The authors use reinforcement learning to train P1-VL models, achieving top-tier performance on physics Olympiads and demonstrating strong generalization to other STEM domains. Results show that even smaller variants outperform larger baselines, and combining the model with agent frameworks further boosts scores, highlighting the value of integrated system design. The models also retain and enhance reasoning capabilities across text-only and multi-modal tasks, indicating effective vision-language alignment without catastrophic forgetting.

The authors use a physics problem involving fluid mechanics and atmospheric pressure to evaluate model reasoning, requiring integration of visual schematics, tabular data, and symbolic equations. Results show the model correctly identifies behavioral regimes and computes precise force values across experiments, demonstrating robust alignment between visual perception and scientific calculation. This case underscores the model’s ability to sustain multi-step reasoning under real-world physical constraints without hallucinating invalid assumptions.

The authors use reinforcement learning to train P1-VL models, achieving top-tier performance on physics Olympiad benchmarks, with the largest variant ranking third among all models and outperforming several closed-source systems even without agent augmentation.

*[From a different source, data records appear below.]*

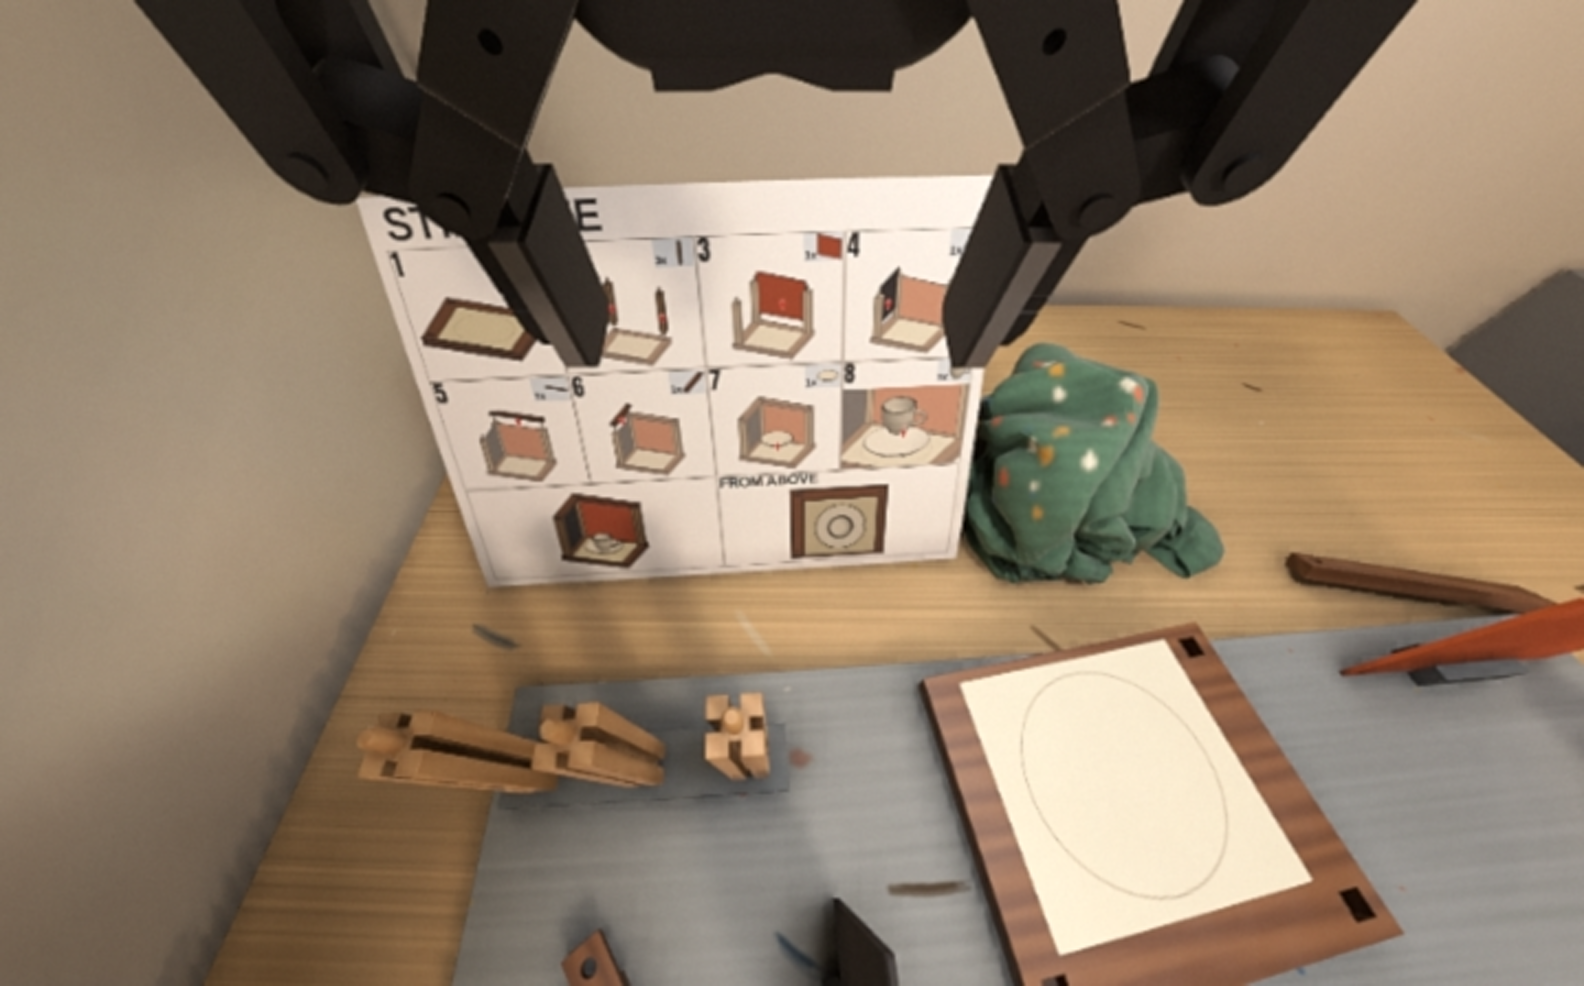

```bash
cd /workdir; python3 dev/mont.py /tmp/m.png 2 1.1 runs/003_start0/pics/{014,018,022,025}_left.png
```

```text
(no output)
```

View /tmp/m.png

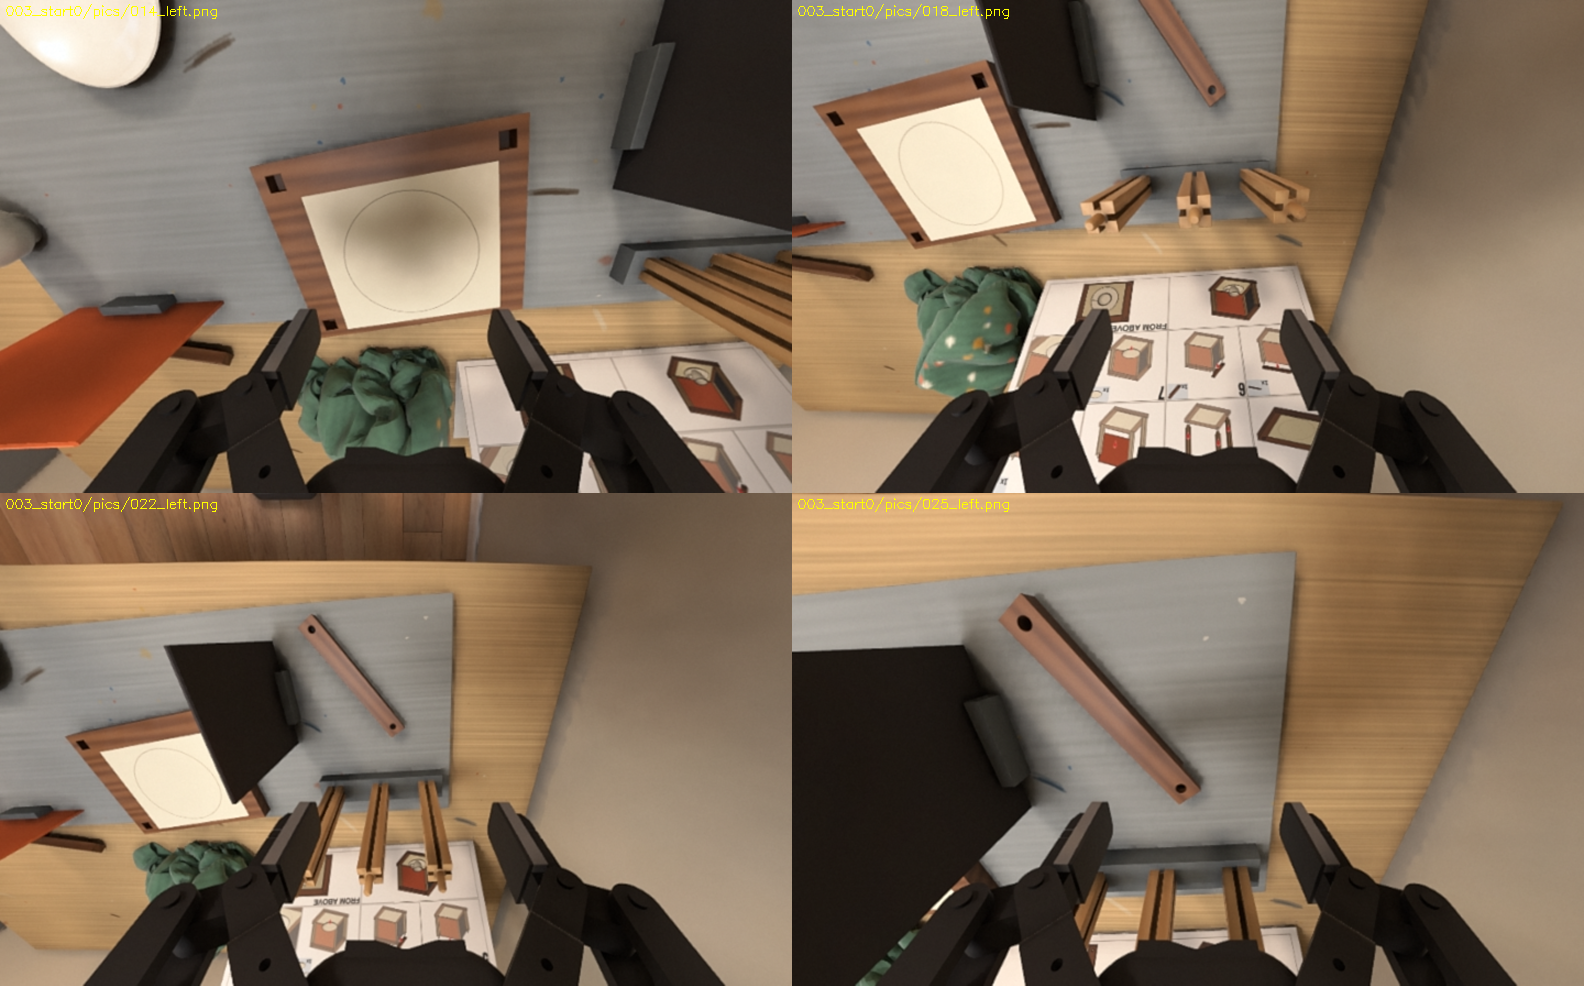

When combined with the PhysicsMinions agent framework, the model climbs to second place globally, setting new state-of-the-art scores on multiple competitions, demonstrating that multi-agent collaboration significantly enhances complex scientific reasoning. Results also show strong generalization beyond physics, with consistent gains over base models across diverse STEM and multimodal benchmarks, indicating that domain-specific training does not compromise but rather amplifies broader reasoning capabilities.